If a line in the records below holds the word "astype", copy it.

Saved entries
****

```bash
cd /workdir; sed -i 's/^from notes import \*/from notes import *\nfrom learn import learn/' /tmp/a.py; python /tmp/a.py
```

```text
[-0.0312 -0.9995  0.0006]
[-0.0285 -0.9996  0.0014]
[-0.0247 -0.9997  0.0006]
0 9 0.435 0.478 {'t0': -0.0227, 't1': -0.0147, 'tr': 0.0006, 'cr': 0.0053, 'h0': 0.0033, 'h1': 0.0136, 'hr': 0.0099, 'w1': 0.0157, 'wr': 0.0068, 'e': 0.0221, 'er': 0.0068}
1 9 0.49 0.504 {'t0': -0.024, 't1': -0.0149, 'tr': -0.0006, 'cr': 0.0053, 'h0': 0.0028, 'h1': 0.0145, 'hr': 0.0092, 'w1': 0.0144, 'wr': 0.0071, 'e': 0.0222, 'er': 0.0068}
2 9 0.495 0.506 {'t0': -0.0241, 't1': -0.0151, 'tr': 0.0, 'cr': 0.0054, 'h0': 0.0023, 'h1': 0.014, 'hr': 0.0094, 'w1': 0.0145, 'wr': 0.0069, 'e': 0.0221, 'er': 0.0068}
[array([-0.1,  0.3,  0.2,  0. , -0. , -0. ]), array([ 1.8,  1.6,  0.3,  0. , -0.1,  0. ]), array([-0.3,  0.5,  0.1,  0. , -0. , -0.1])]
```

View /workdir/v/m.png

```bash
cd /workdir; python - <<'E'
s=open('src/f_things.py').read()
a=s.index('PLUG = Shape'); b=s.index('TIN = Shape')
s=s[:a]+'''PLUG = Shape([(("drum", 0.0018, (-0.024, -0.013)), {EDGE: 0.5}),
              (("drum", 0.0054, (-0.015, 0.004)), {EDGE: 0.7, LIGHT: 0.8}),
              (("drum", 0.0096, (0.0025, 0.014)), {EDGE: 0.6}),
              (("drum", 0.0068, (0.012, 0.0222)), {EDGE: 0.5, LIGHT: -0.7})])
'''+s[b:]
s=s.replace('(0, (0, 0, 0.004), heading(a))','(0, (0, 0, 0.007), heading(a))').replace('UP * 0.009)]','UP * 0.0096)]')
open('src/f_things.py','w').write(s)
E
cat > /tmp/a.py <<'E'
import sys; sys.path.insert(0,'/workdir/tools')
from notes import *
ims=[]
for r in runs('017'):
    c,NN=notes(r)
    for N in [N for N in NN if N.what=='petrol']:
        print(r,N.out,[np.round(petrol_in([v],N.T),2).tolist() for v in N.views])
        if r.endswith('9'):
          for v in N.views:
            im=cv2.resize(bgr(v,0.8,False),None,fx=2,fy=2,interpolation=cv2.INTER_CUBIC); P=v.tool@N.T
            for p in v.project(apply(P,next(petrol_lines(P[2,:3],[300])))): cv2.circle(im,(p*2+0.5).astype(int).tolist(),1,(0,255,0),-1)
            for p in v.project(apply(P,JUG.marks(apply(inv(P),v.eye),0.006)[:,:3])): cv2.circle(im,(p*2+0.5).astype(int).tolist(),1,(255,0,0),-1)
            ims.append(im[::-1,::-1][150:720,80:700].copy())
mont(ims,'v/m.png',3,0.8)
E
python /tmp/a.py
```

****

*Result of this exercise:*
            for p in v.project(apply(P,next(petrol_lines(P[2,:3],[300])))): cv2.circle(im,(p*2+0.5).astype(int).tolist(),1,(0,255,0),-1)
            for p in v.project(apply(P,JUG.marks(apply(inv(P),v.eye),0.006)[:,:3])): cv2.circle(im,(p*2+0.5).astype(int).tolist(),1,(255,0,0),-1)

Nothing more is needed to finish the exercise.